A-C (i): DU145, 22Rv1 and LNCap proliferation in the presence of exosomes (20 µg) from DU145 cell line variants; A–C (ii) Response of DU145, 22Rv1 and LNCap cells to docetaxel in the presence of exosomes (20 µg) from DU145 cell line variants; D–E (i): DU145 and LNCap proliferation in the presence of exosomes (20 µg) from 22Rv1 cell line variants; D–E (ii): Response of DU145 and LNCap cells to docetaxel in the presence of exosomes (20 µg) from 22Rv1 cell line variants; F: Western blotting was performed to assess the expression of MDR-1/P-gp in total cellular protein (50 µg) and corresponding exosomes (30 µg) of DU145 and 22Rv1 cell line variants. Results are displayed as n = 3± SEM, where * = p<0.05, ** =  p<0.01, *** = p<0.001 (Student’s t-test).

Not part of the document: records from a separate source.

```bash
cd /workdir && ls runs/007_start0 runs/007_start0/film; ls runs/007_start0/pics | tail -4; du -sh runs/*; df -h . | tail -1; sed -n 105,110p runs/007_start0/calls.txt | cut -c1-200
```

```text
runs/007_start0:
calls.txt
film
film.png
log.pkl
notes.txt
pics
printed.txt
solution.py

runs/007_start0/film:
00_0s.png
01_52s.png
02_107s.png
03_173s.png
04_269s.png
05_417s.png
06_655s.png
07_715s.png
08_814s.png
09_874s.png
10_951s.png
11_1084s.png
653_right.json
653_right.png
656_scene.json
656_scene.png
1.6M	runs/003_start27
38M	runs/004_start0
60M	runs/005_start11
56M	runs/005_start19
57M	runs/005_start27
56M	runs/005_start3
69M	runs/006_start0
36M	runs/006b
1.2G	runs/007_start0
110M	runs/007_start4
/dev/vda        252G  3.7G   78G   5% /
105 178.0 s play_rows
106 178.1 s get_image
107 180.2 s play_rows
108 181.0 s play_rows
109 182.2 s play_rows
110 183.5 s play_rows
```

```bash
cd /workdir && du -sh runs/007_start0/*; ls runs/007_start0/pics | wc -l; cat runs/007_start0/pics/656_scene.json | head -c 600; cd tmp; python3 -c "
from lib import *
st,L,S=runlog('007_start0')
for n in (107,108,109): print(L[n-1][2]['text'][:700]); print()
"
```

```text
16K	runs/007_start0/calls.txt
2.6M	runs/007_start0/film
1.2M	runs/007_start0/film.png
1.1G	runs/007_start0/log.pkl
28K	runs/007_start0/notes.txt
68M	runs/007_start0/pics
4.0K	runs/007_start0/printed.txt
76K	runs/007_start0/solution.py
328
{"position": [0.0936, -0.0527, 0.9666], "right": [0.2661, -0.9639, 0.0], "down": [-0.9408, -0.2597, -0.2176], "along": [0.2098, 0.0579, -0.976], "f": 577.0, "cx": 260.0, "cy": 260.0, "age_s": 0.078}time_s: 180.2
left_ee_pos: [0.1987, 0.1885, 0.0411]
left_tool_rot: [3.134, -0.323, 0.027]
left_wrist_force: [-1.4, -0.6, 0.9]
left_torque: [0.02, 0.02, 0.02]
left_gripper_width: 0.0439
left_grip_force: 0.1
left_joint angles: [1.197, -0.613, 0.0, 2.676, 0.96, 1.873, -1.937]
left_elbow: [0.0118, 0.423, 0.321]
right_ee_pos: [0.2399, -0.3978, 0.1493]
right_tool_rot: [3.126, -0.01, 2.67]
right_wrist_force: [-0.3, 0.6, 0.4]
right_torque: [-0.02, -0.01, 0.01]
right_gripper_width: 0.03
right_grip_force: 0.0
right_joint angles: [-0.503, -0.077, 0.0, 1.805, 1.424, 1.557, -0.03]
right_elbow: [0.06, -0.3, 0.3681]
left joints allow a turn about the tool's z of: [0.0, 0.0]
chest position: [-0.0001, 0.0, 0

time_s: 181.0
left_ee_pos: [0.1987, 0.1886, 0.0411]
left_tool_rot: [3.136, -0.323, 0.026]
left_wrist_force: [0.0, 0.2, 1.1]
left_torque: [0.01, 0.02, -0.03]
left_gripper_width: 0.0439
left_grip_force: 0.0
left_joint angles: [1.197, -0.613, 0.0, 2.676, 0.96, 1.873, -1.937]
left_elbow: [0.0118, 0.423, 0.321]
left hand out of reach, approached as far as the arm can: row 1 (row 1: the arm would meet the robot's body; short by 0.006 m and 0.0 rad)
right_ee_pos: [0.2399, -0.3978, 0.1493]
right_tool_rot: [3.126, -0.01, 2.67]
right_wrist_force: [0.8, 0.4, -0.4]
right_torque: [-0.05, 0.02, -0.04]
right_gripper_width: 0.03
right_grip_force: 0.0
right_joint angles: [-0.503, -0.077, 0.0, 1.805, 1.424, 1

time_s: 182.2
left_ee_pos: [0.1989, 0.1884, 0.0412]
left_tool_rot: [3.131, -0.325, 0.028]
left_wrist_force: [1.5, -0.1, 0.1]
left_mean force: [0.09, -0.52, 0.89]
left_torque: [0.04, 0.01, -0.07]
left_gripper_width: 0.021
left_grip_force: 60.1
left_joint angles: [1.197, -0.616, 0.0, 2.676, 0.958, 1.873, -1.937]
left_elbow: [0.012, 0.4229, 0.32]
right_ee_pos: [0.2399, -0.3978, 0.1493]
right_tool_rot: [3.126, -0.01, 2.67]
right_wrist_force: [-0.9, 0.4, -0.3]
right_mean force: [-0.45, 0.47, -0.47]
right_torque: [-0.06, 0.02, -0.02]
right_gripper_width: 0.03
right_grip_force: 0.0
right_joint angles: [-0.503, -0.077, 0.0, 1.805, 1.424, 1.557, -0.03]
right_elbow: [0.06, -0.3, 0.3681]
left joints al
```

Figure 7. Isolation of exosomes from serum and assessment of affects on cells. A:

Western blotting was performed to assess the expression of common exosomes markers in 30 µg exosomes isolated from sera of docetaxel-naïve patients (patient #1–6) and age-matched healthy controls (control #1–6). B: DU145 invasion in the presence of exosomes from docetaxel-naïve patients and aged-matched healthy controls (25 µg), with representative invasion image displayed. C: 22Rv1 proliferation in the presence of exosomes from treatment-naïve patients and age-matched healthy controls (25 µg). Results are displayed as n = 6± SEM, where ** = p<0.01, *** = p<0.001 (Student’s t-test). D: Response, to docetaxel, of 22Rv1 and DU145 cells in the presence of serum-derived exosomes from patients with elevated PSA levels (n = 2; Patients A & B) and in the presence of exosomes from patients with decreased PSA levels (n = 6; Patients C–H).